Namun ada sebuah pertanyaan, apakah Nabi saw merasa takut


seandainya beliau dakwah dengan cara terbuka? Misalnya beliau akan
diteror oleh warga Quraisy, dan sebagainya, jawaban tentu tidak demikian.

Nabi saw berdakwah dengan pendekatan personal dan secara


sembunyi-sembunyi bukan lantaran beliau takut melakukan dakwah secara
terbuka.
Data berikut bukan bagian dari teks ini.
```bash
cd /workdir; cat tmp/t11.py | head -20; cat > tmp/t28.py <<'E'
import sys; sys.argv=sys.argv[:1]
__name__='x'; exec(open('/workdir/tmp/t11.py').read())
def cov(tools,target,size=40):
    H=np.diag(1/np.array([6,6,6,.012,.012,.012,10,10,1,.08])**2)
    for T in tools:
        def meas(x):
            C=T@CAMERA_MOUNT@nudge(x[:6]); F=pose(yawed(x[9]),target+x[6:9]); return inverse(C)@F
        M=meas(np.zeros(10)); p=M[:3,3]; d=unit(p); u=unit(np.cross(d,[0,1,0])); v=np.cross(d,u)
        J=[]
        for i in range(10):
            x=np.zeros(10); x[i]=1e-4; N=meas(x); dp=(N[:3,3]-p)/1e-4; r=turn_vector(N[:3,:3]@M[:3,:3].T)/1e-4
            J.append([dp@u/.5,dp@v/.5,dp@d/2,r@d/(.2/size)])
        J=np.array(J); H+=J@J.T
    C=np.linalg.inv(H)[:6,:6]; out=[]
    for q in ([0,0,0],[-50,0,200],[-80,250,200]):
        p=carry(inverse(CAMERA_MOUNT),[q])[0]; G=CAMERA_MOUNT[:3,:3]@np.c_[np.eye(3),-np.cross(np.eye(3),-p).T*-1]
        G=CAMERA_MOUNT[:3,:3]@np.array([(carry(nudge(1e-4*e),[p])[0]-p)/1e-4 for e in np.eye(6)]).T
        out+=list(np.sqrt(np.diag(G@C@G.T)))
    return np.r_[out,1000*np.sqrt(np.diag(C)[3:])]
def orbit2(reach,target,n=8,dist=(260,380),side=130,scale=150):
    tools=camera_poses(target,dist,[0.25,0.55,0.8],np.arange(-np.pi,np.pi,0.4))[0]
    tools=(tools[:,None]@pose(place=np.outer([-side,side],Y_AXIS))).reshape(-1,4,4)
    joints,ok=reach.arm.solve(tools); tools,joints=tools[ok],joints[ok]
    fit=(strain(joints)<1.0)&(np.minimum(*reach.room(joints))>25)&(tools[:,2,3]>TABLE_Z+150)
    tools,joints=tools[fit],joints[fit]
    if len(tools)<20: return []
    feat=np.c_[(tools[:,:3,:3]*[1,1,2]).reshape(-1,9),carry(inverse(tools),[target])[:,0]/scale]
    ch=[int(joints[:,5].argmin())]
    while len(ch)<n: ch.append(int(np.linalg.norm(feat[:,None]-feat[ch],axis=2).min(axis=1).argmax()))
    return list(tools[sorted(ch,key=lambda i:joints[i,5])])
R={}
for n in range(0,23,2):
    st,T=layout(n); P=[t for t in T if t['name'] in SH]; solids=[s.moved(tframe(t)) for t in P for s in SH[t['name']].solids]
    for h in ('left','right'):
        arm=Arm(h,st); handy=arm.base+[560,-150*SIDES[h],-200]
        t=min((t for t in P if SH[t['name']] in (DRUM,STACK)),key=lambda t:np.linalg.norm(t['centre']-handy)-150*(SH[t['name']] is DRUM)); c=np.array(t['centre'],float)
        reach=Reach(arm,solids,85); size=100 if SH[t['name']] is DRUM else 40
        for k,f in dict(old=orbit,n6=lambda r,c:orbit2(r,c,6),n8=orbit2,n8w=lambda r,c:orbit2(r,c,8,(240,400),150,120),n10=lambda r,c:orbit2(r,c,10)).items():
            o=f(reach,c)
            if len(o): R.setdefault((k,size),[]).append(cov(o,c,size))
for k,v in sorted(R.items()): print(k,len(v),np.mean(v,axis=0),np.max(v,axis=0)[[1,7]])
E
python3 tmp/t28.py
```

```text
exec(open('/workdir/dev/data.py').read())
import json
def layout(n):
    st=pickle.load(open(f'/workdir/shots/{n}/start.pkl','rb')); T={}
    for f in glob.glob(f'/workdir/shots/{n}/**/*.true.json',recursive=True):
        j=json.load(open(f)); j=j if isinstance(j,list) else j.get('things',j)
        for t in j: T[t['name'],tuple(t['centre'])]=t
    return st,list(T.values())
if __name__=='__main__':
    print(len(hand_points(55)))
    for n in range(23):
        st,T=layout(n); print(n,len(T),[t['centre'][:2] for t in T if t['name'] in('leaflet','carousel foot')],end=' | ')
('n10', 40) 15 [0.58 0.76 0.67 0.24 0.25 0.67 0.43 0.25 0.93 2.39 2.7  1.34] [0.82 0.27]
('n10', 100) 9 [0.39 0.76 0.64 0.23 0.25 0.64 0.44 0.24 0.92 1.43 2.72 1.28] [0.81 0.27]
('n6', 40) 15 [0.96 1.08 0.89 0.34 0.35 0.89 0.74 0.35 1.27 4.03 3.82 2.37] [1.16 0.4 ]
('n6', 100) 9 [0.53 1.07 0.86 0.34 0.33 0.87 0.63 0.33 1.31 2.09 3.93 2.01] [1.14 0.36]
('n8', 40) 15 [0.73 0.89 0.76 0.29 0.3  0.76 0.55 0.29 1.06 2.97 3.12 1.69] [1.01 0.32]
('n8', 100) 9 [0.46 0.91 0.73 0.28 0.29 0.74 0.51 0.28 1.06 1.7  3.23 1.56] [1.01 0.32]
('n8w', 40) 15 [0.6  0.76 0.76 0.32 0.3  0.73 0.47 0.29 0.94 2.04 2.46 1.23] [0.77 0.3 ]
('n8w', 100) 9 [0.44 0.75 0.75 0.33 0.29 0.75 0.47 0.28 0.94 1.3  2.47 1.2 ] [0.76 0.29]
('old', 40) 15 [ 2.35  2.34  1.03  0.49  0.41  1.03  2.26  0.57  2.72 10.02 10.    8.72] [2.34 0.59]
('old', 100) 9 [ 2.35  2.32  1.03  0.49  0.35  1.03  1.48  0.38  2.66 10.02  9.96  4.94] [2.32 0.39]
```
Sebagai Nabi dan Rasul beliau tentu sudah yakin bahwa dalam
menjalankan tugas beliau akan dilindungi Allah swt. namun Allah
mengilhaminya agar beliau berdakwah dengan pendekatan personal, dari
mulut ke mulut dan secara sembunyi-sembunyi itu adalah sebagai suatu
pelajaran bagi umatnya, khususnya para da’i yang akan mewarisi tugas
dakwah beliau, agar mereka waspada dan hati-hati dalam menempuh
upaya-upaya lahiriyah.

Disisi lain pendekatan dakwah secara sembunyi-sembunyi dan bersifat


personal ini akan lebih efektif, khususnya pada saat ini dimana umat islam
masih sedikit jumlahnya.

Hal ini karena pendekatan personal dilakukan secara langsung dan


tatap muka antara da’i (pelaku dakwah) dengan mad’u (objek dakwah),
sehingga hal itu akan memberikan pengaruh tersendiri dibanding misalnya
dakwah secara umum dan terbuka.

Masalah-masalah keagamaan dianggap belum jelas bagi mad’u juga


ajakan mudah dipecahkan, karena dapat langsung menanyakannya kepada
da’i, maka keislaman mereka juga akan lebih mantap.

Dengan dakwah secara sembunyi-sembunyi dan pendekatan secara


personal ini Nabi Muhammad saw telah menggabungkan antara upaya dan
kepasrahan kepada Allah, antara ikhtiar dan tawakal.

Dari sisi lain juga dapat dipetik suatu pelajaran bahwa pelaksanaan
dakwah haruslah selalu mempertimbangkan situasi setempat. Apabila
situasi belum memungkinkan dilakukannya dakwah secara terbuka, maka
pendekatan personal dari mulut ke mulut perlu ditempuh.

Manakala keadaan sudah berubah, mungkin dapat dipakai pendekatan-


pendekatan yang lain. Dan disinilah sebenarnya letak elastisitas
pendekatan dakwah.
Bahkan al-Buti telah menuturkan, bahwa para ulama telah bersepakat,
apabila jumlah umat islam masih sedikit atau mereka masih dalam
keadaan lemah dimana mereka akan dihancurkan oleh pihak lain apabila
mereka berdakwah secara terbuka, maka mereka perlu menjaga
keselamatan jiwa mereka terlebih dahulu daripada berdakwah dengan
cara-cara terbuka namun kemudian dihancurkan oleh pihak-pihak lain.